A: A suitable enclosure for a ball python should be secure, have adequate space for the snake to move around, have a temperature gradient ranging from 75-85°F (24-29°C), and provide hiding spots for the snake to feel secure.

Q: Do ball pythons require any special heating or lighting?

A: Ball pythons require a temperature gradient in their enclosure to properly thermoregulate. This can be achieved using heating pads, heat lamps, or ceramic heat emitters. They do not require any special lighting, but a regular day/night cycle can be beneficial.

Q: How often should I clean my ball python’s enclosure?
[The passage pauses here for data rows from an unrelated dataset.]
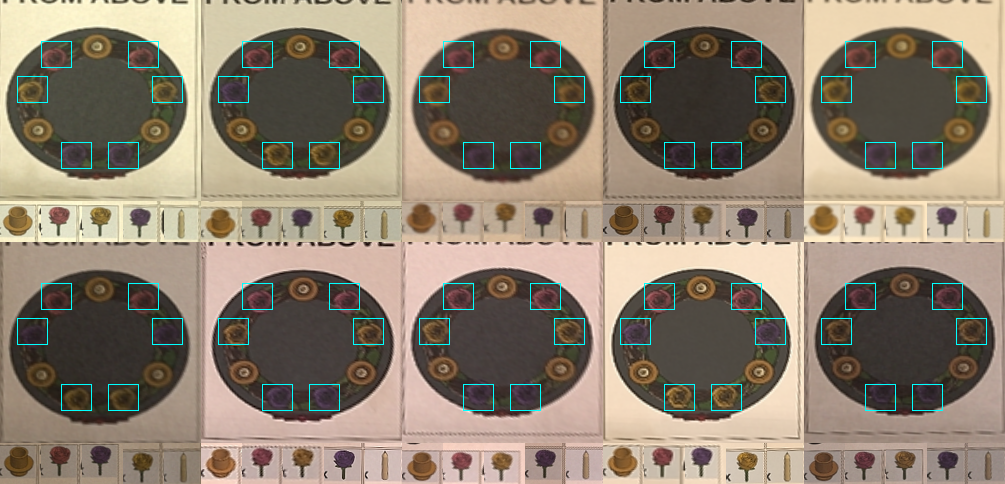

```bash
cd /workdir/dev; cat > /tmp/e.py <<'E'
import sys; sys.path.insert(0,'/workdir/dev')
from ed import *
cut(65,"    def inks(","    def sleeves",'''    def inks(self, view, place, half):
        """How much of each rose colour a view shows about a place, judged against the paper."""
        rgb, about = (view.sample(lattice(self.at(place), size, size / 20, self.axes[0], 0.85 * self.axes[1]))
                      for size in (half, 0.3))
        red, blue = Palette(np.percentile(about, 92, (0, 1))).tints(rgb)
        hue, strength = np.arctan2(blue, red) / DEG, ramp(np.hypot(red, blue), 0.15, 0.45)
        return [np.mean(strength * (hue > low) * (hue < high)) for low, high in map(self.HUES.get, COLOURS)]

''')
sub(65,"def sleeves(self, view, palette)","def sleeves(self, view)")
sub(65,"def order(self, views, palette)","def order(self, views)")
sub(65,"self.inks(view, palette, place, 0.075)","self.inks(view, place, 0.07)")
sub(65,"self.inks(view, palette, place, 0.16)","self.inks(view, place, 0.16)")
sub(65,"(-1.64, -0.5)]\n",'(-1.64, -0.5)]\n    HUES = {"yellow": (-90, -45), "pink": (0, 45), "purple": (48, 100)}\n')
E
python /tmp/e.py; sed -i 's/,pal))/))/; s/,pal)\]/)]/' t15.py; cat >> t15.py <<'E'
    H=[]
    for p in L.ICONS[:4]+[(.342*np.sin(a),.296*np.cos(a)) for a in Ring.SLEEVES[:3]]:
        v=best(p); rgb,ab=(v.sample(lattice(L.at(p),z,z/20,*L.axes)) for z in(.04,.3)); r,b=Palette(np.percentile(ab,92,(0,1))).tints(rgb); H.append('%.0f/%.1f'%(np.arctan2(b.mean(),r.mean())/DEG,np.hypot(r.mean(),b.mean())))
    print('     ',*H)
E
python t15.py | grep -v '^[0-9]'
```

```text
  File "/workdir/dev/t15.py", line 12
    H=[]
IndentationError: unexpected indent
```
A: It’s recommended to spot-clean your ball python’s enclosure regularly to remove any waste. A complete enclosure cleaning should be done every 4-6 weeks to maintain a clean and hygienic environment for your snake.

In Conclusion

In conclusion, Ball Pythons are considered to be excellent pets, especially for beginners, due to their typically docile nature, manageable size, and low-maintenance care requirements.

However, it’s important to remember that they can display defensive behaviors when stressed or threatened, and therefore require an environment that makes them feel safe and secure.